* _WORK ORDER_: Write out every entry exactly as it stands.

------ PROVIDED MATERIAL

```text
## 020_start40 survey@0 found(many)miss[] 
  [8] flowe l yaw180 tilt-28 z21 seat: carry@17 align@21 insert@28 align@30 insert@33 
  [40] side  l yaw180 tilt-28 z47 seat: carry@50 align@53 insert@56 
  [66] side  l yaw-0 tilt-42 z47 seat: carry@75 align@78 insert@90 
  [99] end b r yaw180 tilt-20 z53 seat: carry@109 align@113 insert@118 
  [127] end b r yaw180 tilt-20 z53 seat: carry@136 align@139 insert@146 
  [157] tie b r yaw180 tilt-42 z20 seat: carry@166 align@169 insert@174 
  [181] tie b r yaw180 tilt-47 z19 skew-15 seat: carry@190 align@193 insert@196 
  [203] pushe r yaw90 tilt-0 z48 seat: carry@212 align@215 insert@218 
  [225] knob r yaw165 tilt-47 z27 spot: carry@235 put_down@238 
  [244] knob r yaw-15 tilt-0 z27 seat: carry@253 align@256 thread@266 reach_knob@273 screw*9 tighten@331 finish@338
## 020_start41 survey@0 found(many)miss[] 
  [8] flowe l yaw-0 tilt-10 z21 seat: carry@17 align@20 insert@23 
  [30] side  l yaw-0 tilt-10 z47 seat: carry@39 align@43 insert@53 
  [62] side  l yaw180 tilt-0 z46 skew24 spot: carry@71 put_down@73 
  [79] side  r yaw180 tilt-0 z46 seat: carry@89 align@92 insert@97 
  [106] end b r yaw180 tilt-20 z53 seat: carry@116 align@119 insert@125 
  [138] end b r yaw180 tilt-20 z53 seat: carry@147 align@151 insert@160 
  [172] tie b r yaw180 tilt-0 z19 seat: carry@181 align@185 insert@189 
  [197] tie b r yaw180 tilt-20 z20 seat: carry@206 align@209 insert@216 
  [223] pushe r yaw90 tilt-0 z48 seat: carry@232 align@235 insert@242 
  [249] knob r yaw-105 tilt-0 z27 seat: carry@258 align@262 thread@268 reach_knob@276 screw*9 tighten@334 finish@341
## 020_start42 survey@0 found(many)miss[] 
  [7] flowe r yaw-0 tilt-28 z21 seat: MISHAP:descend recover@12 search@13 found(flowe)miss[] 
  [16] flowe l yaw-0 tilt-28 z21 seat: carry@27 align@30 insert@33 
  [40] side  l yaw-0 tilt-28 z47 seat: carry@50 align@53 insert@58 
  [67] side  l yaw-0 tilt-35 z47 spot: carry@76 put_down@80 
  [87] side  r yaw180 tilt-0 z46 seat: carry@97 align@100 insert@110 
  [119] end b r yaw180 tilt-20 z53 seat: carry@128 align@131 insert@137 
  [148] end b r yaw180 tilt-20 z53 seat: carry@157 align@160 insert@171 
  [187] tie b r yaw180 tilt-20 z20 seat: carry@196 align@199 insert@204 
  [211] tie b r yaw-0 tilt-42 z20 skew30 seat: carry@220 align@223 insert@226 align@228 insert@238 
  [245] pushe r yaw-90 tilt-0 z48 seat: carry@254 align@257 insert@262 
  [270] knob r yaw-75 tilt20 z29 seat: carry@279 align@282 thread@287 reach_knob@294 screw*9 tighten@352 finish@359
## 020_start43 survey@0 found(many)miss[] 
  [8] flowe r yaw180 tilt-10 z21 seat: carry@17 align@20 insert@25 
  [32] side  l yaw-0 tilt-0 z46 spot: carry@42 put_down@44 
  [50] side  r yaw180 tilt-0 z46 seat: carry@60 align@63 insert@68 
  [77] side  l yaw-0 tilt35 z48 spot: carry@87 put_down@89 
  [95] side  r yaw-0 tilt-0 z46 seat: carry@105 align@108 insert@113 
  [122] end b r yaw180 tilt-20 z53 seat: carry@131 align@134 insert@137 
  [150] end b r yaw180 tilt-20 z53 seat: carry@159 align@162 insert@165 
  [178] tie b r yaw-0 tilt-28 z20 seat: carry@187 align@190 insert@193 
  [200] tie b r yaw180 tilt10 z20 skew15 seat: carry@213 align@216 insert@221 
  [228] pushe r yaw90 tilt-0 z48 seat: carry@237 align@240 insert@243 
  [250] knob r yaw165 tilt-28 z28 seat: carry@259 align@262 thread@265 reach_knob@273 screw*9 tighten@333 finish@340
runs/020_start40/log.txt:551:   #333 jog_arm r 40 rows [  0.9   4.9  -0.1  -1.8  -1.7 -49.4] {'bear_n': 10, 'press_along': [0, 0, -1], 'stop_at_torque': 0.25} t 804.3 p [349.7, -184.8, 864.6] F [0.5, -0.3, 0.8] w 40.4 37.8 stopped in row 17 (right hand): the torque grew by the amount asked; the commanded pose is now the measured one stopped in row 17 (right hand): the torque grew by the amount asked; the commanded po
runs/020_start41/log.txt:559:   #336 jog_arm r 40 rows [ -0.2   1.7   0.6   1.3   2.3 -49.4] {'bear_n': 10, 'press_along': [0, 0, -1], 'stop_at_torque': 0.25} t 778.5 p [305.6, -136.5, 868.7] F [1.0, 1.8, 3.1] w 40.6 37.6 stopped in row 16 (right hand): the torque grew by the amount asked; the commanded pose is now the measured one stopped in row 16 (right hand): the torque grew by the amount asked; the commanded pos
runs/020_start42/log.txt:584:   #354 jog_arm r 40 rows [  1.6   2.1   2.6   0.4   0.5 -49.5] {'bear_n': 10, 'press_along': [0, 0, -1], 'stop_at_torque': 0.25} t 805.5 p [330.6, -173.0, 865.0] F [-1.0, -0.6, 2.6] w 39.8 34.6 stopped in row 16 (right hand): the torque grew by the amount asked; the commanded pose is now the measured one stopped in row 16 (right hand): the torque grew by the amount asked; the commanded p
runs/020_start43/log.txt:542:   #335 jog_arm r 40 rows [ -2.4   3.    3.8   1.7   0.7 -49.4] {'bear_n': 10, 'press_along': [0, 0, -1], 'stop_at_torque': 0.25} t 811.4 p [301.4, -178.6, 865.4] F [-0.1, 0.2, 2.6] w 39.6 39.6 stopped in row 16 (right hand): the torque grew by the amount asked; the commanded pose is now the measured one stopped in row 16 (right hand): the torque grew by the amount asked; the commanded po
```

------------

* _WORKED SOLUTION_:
```text
## 020_start40 survey@0 found(many)miss[] 
  [8] flowe l yaw180 tilt-28 z21 seat: carry@17 align@21 insert@28 align@30 insert@33 
  [40] side  l yaw180 tilt-28 z47 seat: carry@50 align@53 insert@56 
  [66] side  l yaw-0 tilt-42 z47 seat: carry@75 align@78 insert@90 
  [99] end b r yaw180 tilt-20 z53 seat: carry@109 align@113 insert@118 
  [127] end b r yaw180 tilt-20 z53 seat: carry@136 align@139 insert@146 
  [157] tie b r yaw180 tilt-42 z20 seat: carry@166 align@169 insert@174 
  [181] tie b r yaw180 tilt-47 z19 skew-15 seat: carry@190 align@193 insert@196 
  [203] pushe r yaw90 tilt-0 z48 seat: carry@212 align@215 insert@218 
  [225] knob r yaw165 tilt-47 z27 spot: carry@235 put_down@238 
  [244] knob r yaw-15 tilt-0 z27 seat: carry@253 align@256 thread@266 reach_knob@273 screw*9 tighten@331 finish@338
## 020_start41 survey@0 found(many)miss[] 
  [8] flowe l yaw-0 tilt-10 z21 seat: carry@17 align@20 insert@23 
  [30] side  l yaw-0 tilt-10 z47 seat: carry@39 align@43 insert@53 
  [62] side  l yaw180 tilt-0 z46 skew24 spot: carry@71 put_down@73 
  [79] side  r yaw180 tilt-0 z46 seat: carry@89 align@92 insert@97 
  [106] end b r yaw180 tilt-20 z53 seat: carry@116 align@119 insert@125 
  [138] end b r yaw180 tilt-20 z53 seat: carry@147 align@151 insert@160 
  [172] tie b r yaw180 tilt-0 z19 seat: carry@181 align@185 insert@189 
  [197] tie b r yaw180 tilt-20 z20 seat: carry@206 align@209 insert@216 
  [223] pushe r yaw90 tilt-0 z48 seat: carry@232 align@235 insert@242 
  [249] knob r yaw-105 tilt-0 z27 seat: carry@258 align@262 thread@268 reach_knob@276 screw*9 tighten@334 finish@341
## 020_start42 survey@0 found(many)miss[] 
  [7] flowe r yaw-0 tilt-28 z21 seat: MISHAP:descend recover@12 search@13 found(flowe)miss[] 
  [16] flowe l yaw-0 tilt-28 z21 seat: carry@27 align@30 insert@33 
  [40] side  l yaw-0 tilt-28 z47 seat: carry@50 align@53 insert@58 
  [67] side  l yaw-0 tilt-35 z47 spot: carry@76 put_down@80 
  [87] side  r yaw180 tilt-0 z46 seat: carry@97 align@100 insert@110 
  [119] end b r yaw180 tilt-20 z53 seat: carry@128 align@131 insert@137 
  [148] end b r yaw180 tilt-20 z53 seat: carry@157 align@160 insert@171 
  [187] tie b r yaw180 tilt-20 z20 seat: carry@196 align@199 insert@204 
  [211] tie b r yaw-0 tilt-42 z20 skew30 seat: carry@220 align@223 insert@226 align@228 insert@238 
  [245] pushe r yaw-90 tilt-0 z48 seat: carry@254 align@257 insert@262 
  [270] knob r yaw-75 tilt20 z29 seat: carry@279 align@282 thread@287 reach_knob@294 screw*9 tighten@352 finish@359
## 020_start43 survey@0 found(many)miss[] 
  [8] flowe r yaw180 tilt-10 z21 seat: carry@17 align@20 insert@25 
  [32] side  l yaw-0 tilt-0 z46 spot: carry@42 put_down@44 
  [50] side  r yaw180 tilt-0 z46 seat: carry@60 align@63 insert@68 
  [77] side  l yaw-0 tilt35 z48 spot: carry@87 put_down@89 
  [95] side  r yaw-0 tilt-0 z46 seat: carry@105 align@108 insert@113 
  [122] end b r yaw180 tilt-20 z53 seat: carry@131 align@134 insert@137 
  [150] end b r yaw180 tilt-20 z53 seat: carry@159 align@162 insert@165 
  [178] tie b r yaw-0 tilt-28 z20 seat: carry@187 align@190 insert@193 
  [200] tie b r yaw180 tilt10 z20 skew15 seat: carry@213 align@216 insert@221 
  [228] pushe r yaw90 tilt-0 z48 seat: carry@237 align@240 insert@243 
  [250] knob r yaw165 tilt-28 z28 seat: carry@259 align@262 thread@265 reach_knob@273 screw*9 tighten@333 finish@340
runs/020_start40/log.txt:551:   #333 jog_arm r 40 rows [  0.9   4.9  -0.1  -1.8  -1.7 -49.4] {'bear_n': 10, 'press_along': [0, 0, -1], 'stop_at_torque': 0.25} t 804.3 p [349.7, -184.8, 864.6] F [0.5, -0.3, 0.8] w 40.4 37.8 stopped in row 17 (right hand): the torque grew by the amount asked; the commanded pose is now the measured one stopped in row 17 (right hand): the torque grew by the amount asked; the commanded po
runs/020_start41/log.txt:559:   #336 jog_arm r 40 rows [ -0.2   1.7   0.6   1.3   2.3 -49.4] {'bear_n': 10, 'press_along': [0, 0, -1], 'stop_at_torque': 0.25} t 778.5 p [305.6, -136.5, 868.7] F [1.0, 1.8, 3.1] w 40.6 37.6 stopped in row 16 (right hand): the torque grew by the amount asked; the commanded pose is now the measured one stopped in row 16 (right hand): the torque grew by the amount asked; the commanded pos
runs/020_start42/log.txt:584:   #354 jog_arm r 40 rows [  1.6   2.1   2.6   0.4   0.5 -49.5] {'bear_n': 10, 'press_along': [0, 0, -1], 'stop_at_torque': 0.25} t 805.5 p [330.6, -173.0, 865.0] F [-1.0, -0.6, 2.6] w 39.8 34.6 stopped in row 16 (right hand): the torque grew by the amount asked; the commanded pose is now the measured one stopped in row 16 (right hand): the torque grew by the amount asked; the commanded p
runs/020_start43/log.txt:542:   #335 jog_arm r 40 rows [ -2.4   3.    3.8   1.7   0.7 -49.4] {'bear_n': 10, 'press_along': [0, 0, -1], 'stop_at_torque': 0.25} t 811.4 p [301.4, -178.6, 865.4] F [-0.1, 0.2, 2.6] w 39.6 39.6 stopped in row 16 (right hand): the torque grew by the amount asked; the commanded pose is now the measured one stopped in row 16 (right hand): the torque grew by the amount asked; the commanded po
```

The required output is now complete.